Soil moisture maps are provided for the 5 cm, 20 cm and 50 cm depths. They are updated every day based on current soil moisture conditions. Soil water content is reported as a percentile (0 to 100) and the maps are color-coded based on the United States Drought Monitor categories (D0 to D4). The percentiles are calculated based on the historical record and they compare the soil water content to the historical distribution of soil water content at that location and in that month (details on the calculation of soil moisture percentiles are available here).

This site provides soil moisture data from in situ measurements, NASA SMAP (L3) and NLDAS-2 Noah model. More details on each of these datasets are provided below.


Near real-time in situ interpolated soil moisture percentiles

The in situ soil moisture measurements are collected each day at ~7 am (local time) from >2,200 locations. These stations are part of a variety of local, state and federal networks. This site would not exist without the essential data collection that is undertaken by our collaborators. Data are retrieved with a 1-day latency. The locations of the stations that provide soil moisture data are shown as circles on the maps. The number of available stations varies each day based on what is available from the data providers.

The soil water content measurements (volumetric water content) are converted to percentiles based on the empirical cumulative distribution function (CDF) for each station. The CDF is computed using the entire period of record. A 30 day moving window, centered on the target date, is applied to generate an empirical CDF.

Inverse Distance Weighting (IDW), Ordinary Kriging (OK) and Regression Kriging (RK), three different interpolation methods, have been used to interpolate soil moisture percentile data into 4 km grids. Our analysis shows that the RK product is the most accurate. More details on the interpolation methods that are used to produce the daily soil moisture maps are available here.

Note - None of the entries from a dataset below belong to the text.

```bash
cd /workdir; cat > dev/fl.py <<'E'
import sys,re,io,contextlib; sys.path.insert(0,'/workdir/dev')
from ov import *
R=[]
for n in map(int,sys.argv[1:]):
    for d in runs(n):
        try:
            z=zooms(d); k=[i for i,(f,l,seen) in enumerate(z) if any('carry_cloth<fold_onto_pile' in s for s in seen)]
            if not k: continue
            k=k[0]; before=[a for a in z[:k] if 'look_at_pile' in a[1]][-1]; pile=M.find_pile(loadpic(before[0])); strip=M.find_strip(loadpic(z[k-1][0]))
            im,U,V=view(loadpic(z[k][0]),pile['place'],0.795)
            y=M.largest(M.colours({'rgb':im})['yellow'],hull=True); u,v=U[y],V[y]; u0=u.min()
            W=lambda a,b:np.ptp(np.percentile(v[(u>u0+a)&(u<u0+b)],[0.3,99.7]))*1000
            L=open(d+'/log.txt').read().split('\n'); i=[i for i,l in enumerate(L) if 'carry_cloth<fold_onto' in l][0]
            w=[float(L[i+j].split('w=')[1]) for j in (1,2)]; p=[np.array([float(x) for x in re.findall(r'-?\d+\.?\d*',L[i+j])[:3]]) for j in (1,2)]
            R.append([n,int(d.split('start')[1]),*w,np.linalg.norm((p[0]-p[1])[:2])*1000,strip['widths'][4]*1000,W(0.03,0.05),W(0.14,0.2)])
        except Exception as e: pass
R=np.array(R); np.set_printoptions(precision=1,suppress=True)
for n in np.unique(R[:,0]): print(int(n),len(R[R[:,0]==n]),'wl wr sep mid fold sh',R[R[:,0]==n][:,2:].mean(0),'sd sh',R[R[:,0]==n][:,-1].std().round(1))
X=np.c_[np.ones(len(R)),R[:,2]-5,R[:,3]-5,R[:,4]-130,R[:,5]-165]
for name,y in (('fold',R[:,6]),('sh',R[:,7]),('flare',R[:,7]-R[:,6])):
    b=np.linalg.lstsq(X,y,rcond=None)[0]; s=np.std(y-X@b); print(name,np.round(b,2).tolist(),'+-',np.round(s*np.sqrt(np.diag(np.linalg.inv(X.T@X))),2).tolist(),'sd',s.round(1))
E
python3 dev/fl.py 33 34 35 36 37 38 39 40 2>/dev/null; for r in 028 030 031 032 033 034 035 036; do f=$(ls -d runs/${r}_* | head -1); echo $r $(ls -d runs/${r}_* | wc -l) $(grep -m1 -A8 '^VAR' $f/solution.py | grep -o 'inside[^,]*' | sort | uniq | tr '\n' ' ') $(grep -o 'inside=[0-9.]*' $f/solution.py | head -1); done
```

Near real-time NLDAS-2 Noah soil moisture percentiles

Each day the 0600 hourly NLDAS-2 Noah model output is downloaded from the NASA GES DISC portal. Due to the latency of the 2 model output, data have a ~5 day latency. The NetCDF file is used to first replace any masked values with no data. Next, the liquid soil moisture content (non-frozen) and total soil moisture content variables are retrieved from the NetCDF. If a frozen soil filter is applied, soil moisture for the whole column is removed if the total and liquid soil moisture are not equal in any layer. The native units of NLDAS soil moisture (kg/m2) are then converted to volumetric water content (VWC) by dividing the moisture content by the soil layer thickness (mm). VWC anomalies are then generated by subtracting the mean daily value (1998-2017) from the daily VWC. Next, VWC percentiles are calculated according to each location's empirical CDF. The CDF is computed from the 1998-2017 VWC anomaly time series and a two-sided five day moving window is applied to generate an empirical CDF (n=100). Finally, the NLDAS VWC percentile data are clipped to the US and rescaled to the PRISM (4 km) grid using a cubic spline one dimensional interpolation.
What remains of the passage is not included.